Nasal polyps are not dangerous on their own, but left untreated, they steadily chip away at your quality of life. The right nasal polyps treatment does exist — and for many people in Ahmedabad, it has meant the difference between surviving each day with a blocked nose and actually breathing freely again. This guide walks you through everything: what causes polyps, how they are diagnosed, and what your treatment options actually look like.
Nasal Polyps Treatment: Causes, Symptoms, and Surgical Options Explained
What Nasal Polyps Actually Are
Most people picture a polyp as something hard or dangerous. In reality, nasal polyps are soft, noncancerous growths that develop on the lining of the nasal passages or sinuses. They look like small teardrops — smooth, pale, and painless to the touch. They do not hurt, which is part of why people ignore them for so long.
They grow in response to prolonged inflammation of the nasal mucosa. When the lining of the nose stays inflamed for months or years — from allergies, infections, or irritants — the tissue eventually starts to swell and fold outward. That swelling solidifies over time into a polyp. A single polyp rarely causes major symptoms. The problem starts when multiple polyps cluster together and begin blocking airflow through the nose.
The Real Reasons They Keep Forming
Nasal polyps do not appear randomly. They are almost always a symptom of something ongoing — a chronic inflammatory condition the body cannot resolve on its own.
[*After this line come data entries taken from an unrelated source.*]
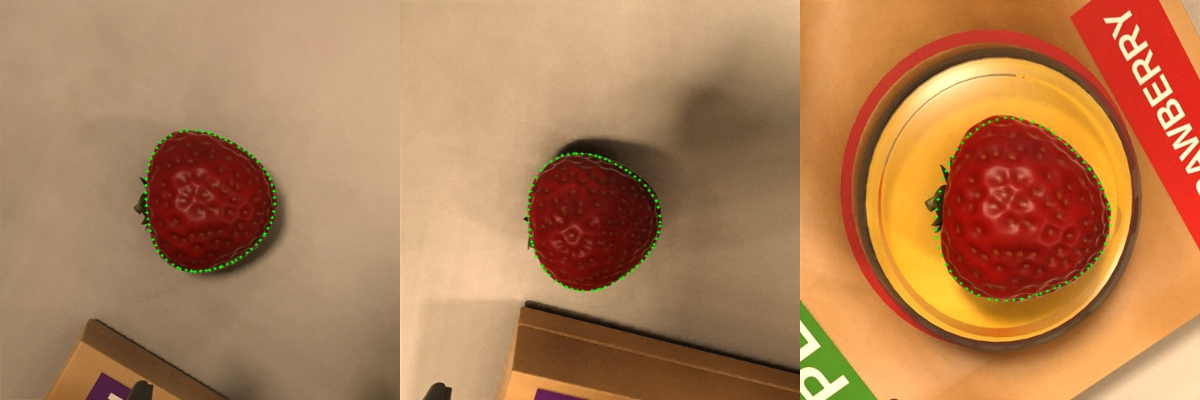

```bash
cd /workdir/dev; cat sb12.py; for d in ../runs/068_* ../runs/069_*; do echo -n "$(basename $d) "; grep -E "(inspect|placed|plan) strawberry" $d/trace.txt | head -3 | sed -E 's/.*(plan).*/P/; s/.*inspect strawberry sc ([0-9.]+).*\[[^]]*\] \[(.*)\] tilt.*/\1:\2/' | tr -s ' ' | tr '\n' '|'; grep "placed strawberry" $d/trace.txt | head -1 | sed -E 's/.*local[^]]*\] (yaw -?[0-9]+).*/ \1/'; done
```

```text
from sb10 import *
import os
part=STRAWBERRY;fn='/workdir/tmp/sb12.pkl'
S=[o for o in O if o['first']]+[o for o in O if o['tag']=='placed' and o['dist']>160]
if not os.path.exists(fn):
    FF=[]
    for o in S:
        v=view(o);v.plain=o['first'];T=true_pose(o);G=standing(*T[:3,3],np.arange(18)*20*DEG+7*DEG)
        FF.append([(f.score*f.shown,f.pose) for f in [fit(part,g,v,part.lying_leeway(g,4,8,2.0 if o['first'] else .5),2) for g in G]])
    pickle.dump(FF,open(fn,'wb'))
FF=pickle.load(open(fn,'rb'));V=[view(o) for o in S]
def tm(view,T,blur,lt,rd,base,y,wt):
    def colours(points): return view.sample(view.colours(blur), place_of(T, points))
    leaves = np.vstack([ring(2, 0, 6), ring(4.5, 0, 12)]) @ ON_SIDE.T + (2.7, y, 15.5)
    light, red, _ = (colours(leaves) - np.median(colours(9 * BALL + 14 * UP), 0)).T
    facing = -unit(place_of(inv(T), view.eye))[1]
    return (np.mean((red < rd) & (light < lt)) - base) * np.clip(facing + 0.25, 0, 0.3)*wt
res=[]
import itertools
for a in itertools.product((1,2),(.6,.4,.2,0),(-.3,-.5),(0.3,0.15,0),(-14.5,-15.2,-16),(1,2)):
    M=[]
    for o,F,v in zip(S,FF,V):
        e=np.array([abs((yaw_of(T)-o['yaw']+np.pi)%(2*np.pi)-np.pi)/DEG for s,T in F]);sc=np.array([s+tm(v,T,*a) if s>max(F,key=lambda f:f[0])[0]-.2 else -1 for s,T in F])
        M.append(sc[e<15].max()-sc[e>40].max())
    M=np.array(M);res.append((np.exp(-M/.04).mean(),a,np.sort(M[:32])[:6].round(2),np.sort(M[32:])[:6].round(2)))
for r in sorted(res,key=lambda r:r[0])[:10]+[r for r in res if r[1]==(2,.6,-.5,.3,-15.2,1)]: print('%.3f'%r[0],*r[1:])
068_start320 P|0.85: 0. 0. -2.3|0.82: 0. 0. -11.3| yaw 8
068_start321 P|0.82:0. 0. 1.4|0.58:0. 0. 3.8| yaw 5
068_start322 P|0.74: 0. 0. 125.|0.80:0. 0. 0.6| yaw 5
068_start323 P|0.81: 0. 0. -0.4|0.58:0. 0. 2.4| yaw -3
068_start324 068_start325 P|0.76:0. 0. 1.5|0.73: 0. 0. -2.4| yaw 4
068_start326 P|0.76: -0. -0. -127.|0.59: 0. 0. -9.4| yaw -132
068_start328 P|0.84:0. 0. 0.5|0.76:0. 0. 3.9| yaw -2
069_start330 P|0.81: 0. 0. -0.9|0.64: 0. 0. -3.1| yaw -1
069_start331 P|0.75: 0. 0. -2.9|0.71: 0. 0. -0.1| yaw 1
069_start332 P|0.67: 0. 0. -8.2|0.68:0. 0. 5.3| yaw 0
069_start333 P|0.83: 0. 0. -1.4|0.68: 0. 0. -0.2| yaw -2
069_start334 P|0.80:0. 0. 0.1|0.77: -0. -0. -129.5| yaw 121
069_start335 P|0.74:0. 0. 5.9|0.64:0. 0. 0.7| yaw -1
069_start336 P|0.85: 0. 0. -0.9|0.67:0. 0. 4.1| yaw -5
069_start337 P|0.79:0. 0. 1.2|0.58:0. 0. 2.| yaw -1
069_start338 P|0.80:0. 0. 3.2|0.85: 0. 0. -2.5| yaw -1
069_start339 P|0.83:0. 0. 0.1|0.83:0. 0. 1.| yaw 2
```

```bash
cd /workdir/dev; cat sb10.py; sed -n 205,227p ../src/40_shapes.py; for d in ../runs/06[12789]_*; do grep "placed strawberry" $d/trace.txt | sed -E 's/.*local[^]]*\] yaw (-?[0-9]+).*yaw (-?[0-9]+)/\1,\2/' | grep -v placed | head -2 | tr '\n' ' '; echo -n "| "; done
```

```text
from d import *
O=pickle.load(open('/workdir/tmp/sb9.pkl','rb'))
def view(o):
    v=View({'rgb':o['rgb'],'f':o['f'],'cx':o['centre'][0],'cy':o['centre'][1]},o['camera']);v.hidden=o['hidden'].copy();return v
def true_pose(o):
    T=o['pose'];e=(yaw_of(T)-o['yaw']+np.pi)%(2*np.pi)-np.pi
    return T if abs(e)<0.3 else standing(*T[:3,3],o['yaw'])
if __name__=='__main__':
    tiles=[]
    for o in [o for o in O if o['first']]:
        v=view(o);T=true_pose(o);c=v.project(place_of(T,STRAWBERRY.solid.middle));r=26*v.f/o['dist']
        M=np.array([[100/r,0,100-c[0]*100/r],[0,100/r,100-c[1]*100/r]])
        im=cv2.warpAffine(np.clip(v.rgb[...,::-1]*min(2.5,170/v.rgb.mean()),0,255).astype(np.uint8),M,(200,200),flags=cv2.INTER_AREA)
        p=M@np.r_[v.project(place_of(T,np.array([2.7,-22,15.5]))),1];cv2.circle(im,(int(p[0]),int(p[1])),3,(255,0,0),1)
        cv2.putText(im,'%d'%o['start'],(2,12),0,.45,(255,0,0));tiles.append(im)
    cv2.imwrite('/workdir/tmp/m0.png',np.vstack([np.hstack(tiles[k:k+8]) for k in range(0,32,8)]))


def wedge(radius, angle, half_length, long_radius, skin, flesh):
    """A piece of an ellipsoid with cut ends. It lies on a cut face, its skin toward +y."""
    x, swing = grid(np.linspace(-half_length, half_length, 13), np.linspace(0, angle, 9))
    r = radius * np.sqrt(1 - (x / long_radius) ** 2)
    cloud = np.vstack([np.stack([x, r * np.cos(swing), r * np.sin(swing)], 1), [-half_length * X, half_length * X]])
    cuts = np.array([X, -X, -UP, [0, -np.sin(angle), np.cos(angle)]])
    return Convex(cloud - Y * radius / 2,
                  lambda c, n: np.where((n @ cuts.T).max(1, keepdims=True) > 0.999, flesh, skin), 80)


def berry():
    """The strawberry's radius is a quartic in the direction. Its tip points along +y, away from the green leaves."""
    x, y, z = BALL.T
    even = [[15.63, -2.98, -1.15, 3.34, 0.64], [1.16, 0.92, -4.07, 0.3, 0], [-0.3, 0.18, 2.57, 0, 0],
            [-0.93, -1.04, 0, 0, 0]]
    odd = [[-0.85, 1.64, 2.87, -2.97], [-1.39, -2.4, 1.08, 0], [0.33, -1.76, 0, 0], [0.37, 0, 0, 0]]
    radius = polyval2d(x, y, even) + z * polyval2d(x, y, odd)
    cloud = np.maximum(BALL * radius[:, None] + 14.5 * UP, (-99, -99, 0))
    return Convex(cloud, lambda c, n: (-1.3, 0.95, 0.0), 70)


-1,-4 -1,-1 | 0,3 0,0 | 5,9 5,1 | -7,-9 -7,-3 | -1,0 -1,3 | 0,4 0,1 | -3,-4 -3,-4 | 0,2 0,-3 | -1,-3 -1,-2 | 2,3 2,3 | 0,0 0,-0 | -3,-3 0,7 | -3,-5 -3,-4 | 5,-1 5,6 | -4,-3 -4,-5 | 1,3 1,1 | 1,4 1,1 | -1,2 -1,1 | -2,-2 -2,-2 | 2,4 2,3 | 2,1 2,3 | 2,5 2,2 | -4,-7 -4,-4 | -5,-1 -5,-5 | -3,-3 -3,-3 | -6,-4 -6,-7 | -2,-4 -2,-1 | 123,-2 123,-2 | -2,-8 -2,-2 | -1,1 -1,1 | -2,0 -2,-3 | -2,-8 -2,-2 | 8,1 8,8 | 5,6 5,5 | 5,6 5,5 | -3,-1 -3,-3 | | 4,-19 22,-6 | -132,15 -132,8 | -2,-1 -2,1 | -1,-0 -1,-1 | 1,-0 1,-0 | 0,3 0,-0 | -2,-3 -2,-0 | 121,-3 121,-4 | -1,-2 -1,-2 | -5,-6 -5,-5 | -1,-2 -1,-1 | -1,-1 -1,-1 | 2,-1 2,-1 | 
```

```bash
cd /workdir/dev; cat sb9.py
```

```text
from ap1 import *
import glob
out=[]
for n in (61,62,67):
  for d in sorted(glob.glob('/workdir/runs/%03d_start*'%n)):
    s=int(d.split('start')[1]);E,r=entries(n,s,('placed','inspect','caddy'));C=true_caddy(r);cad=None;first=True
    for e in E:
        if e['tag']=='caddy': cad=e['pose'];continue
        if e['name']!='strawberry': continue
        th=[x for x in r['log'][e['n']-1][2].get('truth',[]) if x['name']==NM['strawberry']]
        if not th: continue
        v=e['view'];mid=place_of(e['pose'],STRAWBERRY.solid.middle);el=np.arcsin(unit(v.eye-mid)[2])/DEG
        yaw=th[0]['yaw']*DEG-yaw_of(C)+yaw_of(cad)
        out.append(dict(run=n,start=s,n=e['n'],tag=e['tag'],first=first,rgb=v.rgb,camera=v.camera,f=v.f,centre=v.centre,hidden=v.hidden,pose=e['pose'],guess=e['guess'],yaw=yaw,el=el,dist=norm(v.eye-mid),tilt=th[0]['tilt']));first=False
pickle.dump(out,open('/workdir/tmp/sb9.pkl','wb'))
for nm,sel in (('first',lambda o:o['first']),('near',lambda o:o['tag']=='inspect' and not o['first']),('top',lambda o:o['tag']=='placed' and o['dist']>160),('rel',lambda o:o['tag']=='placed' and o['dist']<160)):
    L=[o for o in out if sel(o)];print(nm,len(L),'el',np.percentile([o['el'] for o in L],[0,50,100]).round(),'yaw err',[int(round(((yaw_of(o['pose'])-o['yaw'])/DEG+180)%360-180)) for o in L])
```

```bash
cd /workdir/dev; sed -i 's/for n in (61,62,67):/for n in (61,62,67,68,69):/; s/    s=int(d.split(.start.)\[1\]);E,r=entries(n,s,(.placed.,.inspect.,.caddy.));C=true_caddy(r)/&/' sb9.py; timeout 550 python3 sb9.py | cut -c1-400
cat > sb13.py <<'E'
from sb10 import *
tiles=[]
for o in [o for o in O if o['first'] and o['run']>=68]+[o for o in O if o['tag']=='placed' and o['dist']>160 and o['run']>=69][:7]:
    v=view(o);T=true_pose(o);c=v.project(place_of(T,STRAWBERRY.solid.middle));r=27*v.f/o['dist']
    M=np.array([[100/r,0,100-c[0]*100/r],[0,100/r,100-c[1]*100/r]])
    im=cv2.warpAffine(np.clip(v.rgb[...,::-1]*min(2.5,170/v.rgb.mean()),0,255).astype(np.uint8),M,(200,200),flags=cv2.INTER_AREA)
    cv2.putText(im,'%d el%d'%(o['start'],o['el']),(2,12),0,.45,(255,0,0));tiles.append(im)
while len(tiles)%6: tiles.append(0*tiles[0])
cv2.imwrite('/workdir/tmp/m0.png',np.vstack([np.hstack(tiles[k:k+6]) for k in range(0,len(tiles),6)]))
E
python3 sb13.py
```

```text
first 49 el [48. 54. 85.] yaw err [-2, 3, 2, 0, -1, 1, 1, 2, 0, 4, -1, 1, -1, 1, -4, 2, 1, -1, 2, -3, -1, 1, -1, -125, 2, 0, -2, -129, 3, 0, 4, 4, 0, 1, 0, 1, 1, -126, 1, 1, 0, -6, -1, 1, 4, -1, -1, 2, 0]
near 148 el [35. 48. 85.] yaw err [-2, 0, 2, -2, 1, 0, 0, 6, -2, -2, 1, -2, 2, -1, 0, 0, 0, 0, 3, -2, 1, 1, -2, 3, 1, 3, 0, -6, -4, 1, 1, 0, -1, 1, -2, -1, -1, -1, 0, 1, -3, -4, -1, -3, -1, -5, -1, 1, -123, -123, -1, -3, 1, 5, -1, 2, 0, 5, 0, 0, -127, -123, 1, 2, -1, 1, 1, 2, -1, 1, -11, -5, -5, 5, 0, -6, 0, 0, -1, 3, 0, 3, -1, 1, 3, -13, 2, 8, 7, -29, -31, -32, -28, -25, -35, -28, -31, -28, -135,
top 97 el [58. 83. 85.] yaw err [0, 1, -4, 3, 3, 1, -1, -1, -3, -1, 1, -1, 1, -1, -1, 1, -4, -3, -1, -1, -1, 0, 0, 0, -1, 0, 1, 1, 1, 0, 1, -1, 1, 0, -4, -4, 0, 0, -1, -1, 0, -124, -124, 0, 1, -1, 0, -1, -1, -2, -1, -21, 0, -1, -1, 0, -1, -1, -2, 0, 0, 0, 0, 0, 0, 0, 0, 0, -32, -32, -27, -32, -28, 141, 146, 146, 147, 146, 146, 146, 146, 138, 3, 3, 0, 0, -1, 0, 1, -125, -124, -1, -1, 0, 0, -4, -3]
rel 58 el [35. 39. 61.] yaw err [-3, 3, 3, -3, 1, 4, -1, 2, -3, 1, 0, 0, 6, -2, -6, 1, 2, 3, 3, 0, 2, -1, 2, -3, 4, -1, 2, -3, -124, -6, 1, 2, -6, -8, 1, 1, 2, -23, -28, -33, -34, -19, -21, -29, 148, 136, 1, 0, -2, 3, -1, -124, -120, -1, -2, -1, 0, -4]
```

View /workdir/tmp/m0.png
The most common triggers include:
- Chronic sinusitis — When the sinuses stay infected or inflamed for twelve weeks or longer, the nasal lining never gets the chance to recover. Polyps form in that sustained inflammation.
- Allergic rhinitis — Sensitivity to dust, mould, or seasonal pollen keeps the nose in a constant reactive state. Polyps follow.
- Aspirin sensitivity — A significant subset of polyp patients also have asthma and react badly to aspirin or anti-inflammatory drugs. This combination is called Samter’s Triad.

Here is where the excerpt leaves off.